Abstract
Previous work has shown that C. elegans MEC-8 is a putative RNA-binding protein that promotes specific alternative splices of unc-52 transcripts. unc-52 encodes homologs of mammalian perlecan that are located extracellularly between muscle and hypodermis and are essential for muscle development in both embryos and larvae. We show that MEC-8 is a nuclear protein found in hypodermis at most stages of development and not in most late embryonic or larval body-wall muscle. We have also found that overexpression of MEC-8 in hypodermis but not muscle can suppress certain unc-52 mutant phenotypes.

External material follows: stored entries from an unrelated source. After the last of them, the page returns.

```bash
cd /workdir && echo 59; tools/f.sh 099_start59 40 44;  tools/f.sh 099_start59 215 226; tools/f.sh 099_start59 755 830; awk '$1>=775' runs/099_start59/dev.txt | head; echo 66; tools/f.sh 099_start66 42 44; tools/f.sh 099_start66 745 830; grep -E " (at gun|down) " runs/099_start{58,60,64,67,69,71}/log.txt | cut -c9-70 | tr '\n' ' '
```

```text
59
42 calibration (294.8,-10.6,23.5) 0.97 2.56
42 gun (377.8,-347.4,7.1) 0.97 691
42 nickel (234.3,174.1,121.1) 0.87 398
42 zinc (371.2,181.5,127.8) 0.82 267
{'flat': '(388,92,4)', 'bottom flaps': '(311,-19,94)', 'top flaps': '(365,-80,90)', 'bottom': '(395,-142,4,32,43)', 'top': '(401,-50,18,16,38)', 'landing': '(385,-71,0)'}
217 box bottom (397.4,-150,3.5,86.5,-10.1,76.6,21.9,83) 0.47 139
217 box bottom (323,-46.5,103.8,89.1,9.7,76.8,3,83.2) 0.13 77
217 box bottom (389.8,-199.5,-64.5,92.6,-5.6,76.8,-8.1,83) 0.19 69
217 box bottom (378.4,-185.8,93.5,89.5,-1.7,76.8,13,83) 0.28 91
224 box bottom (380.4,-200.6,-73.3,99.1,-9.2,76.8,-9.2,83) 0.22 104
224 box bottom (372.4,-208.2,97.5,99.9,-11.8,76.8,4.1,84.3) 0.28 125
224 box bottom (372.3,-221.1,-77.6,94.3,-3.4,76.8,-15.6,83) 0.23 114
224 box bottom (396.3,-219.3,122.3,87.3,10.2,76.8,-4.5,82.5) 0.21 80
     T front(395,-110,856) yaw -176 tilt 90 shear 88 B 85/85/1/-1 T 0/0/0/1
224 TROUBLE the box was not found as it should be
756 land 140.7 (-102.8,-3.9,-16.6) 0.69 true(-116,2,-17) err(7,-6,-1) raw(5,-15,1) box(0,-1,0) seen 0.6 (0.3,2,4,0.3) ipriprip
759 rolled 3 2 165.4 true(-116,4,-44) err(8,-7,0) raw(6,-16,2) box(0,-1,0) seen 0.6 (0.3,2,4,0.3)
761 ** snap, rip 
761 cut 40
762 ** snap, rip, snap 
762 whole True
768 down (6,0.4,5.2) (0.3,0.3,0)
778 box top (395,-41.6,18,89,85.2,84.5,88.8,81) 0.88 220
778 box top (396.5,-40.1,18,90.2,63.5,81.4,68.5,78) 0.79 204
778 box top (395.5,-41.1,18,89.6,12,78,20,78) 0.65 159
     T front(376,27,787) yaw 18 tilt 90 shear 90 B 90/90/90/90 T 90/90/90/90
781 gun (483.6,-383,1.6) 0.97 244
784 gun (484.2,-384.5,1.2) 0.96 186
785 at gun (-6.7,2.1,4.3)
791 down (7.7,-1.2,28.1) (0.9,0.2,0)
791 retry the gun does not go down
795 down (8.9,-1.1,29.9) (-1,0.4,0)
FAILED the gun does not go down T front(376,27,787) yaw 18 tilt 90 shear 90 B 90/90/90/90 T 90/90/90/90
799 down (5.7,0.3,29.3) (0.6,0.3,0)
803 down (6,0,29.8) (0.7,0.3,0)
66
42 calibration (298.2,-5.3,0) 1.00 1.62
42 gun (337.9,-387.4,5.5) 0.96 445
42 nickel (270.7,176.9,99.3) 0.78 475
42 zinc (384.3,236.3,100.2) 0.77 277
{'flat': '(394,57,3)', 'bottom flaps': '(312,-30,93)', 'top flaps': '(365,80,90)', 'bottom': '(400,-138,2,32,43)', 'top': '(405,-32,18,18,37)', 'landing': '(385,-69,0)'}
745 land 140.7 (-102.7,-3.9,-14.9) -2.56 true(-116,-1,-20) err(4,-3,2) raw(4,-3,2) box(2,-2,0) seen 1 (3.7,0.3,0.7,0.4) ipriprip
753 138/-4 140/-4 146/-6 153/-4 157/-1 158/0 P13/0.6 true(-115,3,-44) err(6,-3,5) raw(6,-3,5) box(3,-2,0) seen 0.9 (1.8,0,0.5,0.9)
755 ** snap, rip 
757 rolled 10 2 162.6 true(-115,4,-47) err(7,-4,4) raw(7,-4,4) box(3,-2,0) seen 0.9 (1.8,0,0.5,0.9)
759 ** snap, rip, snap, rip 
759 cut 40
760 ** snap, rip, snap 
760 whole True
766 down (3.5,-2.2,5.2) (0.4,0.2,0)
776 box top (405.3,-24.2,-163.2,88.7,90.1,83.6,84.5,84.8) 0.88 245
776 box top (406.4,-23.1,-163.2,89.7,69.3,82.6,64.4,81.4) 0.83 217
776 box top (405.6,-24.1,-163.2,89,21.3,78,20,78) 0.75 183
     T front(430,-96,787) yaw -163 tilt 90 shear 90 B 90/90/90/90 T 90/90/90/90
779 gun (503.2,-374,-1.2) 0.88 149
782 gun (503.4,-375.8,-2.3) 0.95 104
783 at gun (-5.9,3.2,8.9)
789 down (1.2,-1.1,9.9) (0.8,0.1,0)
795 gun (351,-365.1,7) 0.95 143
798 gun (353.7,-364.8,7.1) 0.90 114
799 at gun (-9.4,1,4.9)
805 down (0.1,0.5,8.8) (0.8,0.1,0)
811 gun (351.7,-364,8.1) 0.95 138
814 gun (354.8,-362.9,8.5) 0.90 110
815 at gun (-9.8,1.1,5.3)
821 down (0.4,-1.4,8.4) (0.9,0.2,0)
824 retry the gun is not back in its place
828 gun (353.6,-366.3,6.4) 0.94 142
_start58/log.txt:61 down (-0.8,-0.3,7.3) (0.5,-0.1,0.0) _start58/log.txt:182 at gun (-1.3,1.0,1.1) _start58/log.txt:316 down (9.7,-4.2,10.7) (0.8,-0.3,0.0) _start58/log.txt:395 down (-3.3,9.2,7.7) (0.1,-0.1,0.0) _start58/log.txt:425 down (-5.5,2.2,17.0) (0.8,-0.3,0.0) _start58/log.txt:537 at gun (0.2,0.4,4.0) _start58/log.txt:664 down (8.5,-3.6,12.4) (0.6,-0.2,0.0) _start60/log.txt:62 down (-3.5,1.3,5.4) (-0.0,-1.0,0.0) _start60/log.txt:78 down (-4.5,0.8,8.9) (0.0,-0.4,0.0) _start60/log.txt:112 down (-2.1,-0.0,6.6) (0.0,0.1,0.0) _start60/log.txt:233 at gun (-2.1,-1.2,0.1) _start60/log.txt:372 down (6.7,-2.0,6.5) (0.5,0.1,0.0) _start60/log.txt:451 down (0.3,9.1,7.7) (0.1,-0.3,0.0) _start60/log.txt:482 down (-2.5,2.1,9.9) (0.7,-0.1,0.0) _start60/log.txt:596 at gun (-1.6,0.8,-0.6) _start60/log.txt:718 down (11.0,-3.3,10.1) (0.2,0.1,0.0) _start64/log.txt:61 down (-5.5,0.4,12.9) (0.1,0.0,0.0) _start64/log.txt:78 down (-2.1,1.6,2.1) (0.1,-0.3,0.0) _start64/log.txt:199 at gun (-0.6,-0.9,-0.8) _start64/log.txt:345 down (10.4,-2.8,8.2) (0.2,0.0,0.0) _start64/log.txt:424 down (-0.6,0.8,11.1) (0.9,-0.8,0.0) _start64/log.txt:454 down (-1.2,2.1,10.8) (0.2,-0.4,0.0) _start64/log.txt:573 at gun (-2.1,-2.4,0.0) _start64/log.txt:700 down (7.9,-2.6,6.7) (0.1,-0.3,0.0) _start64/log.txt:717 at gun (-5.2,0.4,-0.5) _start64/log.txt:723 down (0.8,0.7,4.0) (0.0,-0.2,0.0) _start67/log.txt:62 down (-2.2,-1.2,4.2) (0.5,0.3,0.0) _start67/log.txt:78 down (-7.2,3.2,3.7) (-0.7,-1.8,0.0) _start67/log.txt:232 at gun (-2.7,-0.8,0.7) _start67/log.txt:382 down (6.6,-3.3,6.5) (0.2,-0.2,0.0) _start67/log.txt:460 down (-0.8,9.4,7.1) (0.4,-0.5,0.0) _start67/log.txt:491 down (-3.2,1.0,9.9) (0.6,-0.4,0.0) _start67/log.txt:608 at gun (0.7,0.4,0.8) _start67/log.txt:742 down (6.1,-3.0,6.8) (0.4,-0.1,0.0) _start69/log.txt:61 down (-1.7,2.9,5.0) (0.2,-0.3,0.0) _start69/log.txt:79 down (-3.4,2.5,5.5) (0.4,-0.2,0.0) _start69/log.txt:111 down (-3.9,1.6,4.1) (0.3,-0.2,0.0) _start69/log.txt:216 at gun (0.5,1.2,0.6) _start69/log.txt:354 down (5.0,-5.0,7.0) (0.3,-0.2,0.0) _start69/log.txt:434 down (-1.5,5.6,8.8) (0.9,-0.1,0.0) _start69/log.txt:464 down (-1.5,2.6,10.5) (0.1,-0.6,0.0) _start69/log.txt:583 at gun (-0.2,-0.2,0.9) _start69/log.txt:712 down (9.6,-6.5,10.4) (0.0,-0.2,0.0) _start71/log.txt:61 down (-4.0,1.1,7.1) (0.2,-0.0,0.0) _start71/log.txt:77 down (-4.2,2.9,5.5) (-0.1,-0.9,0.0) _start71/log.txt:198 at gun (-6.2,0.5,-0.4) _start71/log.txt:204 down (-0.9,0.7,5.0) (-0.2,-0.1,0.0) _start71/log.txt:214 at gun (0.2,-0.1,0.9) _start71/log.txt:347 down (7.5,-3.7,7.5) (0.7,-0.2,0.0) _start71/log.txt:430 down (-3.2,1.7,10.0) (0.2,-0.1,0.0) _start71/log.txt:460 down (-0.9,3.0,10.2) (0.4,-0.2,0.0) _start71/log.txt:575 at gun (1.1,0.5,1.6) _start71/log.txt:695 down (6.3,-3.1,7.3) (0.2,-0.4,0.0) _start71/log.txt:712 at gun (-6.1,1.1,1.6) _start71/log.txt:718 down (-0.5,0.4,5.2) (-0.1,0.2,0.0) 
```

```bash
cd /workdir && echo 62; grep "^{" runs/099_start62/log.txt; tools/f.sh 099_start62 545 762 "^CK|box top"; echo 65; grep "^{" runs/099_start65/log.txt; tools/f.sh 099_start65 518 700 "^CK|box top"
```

These are unexpected results because it has been proposed that UNC-52 is produced exclusively by muscle. We have constructed various tissue-specific unc-52 minigenes fused to a gene for green fluorescent protein that have allowed us to monitor tissue-specific mec-8-dependent alternative splicing; we show that mec-8 must be expressed in the same cell type as the unc-52 minigene in order to regulate its expression, supporting the view that MEC-8 acts directly on unc-52 transcripts and that UNC-52 must be synthesized primarily by the hypodermis. Indeed, our analysis of unc-52 genetic mosaics has shown that the focus of unc-52 action is not in body-wall muscle but most likely is in hypodermis.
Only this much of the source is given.